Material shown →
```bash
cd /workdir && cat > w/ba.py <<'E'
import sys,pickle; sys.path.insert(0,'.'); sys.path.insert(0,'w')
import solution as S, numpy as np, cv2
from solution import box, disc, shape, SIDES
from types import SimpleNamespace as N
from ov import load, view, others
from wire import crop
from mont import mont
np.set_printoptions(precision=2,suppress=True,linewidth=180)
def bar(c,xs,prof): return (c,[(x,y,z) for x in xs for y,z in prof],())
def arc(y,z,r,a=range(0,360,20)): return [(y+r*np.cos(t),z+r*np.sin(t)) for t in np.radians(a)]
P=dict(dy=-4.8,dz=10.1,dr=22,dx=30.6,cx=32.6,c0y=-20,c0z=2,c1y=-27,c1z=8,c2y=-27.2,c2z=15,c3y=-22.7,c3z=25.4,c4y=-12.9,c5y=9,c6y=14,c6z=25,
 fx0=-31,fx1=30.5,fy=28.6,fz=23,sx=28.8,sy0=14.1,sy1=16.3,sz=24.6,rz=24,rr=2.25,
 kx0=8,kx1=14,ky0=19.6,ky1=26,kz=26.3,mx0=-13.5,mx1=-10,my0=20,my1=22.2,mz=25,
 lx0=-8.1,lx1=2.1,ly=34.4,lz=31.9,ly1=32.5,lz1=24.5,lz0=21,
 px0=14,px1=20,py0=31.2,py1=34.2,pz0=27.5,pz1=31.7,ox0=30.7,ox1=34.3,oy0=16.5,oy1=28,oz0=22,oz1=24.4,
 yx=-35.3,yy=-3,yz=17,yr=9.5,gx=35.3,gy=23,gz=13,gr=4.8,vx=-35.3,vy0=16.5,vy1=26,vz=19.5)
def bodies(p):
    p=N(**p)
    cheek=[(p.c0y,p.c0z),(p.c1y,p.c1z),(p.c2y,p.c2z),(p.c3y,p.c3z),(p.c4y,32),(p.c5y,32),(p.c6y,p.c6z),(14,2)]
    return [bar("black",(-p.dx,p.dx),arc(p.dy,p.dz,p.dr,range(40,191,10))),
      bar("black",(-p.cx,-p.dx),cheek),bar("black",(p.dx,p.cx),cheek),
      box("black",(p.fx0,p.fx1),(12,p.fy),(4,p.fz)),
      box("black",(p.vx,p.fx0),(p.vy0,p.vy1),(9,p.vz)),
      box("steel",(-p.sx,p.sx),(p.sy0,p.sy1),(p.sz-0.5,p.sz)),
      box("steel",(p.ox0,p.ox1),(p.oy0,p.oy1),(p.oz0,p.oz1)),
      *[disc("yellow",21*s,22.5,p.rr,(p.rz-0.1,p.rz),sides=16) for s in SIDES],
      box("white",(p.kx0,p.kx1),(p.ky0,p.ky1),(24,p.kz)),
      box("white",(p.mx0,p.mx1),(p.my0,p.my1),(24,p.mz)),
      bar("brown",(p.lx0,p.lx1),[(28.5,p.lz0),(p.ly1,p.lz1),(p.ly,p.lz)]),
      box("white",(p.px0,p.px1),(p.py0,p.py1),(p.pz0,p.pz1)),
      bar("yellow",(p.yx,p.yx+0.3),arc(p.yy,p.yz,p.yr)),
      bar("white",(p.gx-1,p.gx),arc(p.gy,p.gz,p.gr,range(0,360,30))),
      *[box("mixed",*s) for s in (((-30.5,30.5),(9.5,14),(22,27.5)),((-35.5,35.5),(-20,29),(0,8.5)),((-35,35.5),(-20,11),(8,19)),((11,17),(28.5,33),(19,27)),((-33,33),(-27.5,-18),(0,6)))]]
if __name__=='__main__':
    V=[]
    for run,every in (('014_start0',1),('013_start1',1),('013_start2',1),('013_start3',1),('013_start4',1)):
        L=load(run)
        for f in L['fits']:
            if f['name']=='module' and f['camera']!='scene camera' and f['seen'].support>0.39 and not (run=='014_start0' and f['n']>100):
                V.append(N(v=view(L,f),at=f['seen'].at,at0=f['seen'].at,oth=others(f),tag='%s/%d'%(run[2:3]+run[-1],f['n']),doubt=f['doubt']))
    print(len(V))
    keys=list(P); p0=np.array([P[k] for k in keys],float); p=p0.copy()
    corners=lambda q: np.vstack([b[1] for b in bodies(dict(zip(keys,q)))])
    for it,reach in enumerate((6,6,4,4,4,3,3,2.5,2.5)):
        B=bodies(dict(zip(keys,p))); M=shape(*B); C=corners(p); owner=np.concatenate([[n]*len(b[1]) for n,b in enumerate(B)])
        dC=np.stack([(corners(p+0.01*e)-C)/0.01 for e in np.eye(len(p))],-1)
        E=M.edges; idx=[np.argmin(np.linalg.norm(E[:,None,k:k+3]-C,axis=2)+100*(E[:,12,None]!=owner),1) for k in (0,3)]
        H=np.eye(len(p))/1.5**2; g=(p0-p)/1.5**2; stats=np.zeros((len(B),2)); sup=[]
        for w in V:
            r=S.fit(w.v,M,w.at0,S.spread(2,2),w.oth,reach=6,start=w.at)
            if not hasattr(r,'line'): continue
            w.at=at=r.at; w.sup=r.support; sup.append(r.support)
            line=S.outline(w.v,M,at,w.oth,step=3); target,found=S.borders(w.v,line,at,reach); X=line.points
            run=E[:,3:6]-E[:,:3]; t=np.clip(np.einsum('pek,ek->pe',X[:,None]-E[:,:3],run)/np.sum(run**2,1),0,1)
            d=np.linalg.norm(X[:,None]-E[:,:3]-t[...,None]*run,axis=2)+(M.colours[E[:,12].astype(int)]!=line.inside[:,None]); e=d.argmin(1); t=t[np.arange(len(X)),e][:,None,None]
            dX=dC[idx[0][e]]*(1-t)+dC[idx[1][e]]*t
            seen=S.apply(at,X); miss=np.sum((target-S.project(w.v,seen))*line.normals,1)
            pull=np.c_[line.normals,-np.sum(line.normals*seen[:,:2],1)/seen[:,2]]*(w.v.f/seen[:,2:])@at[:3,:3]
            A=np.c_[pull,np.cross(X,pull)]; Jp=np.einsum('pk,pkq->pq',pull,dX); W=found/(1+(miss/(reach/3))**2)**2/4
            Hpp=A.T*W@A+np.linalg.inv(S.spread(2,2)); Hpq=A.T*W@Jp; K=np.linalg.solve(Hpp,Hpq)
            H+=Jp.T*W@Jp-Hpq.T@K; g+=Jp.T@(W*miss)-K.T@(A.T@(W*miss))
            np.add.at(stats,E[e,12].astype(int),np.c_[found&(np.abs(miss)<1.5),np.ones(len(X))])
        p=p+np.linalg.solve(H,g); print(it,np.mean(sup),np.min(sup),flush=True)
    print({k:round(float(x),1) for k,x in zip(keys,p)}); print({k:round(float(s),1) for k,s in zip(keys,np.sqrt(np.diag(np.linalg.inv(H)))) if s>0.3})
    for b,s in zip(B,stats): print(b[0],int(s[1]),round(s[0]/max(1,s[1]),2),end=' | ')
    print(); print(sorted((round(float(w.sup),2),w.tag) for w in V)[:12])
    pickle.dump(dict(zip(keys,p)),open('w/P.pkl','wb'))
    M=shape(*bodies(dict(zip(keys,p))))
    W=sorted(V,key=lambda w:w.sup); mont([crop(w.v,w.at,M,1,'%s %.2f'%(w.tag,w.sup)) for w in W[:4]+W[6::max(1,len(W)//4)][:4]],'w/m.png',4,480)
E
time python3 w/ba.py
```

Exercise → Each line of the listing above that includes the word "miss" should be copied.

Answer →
            seen=S.apply(at,X); miss=np.sum((target-S.project(w.v,seen))*line.normals,1)
            A=np.c_[pull,np.cross(X,pull)]; Jp=np.einsum('pk,pkq->pq',pull,dX); W=found/(1+(miss/(reach/3))**2)**2/4
            H+=Jp.T*W@Jp-Hpq.T@K; g+=Jp.T@(W*miss)-K.T@(A.T@(W*miss))
            np.add.at(stats,E[e,12].astype(int),np.c_[found&(np.abs(miss)<1.5),np.ones(len(X))])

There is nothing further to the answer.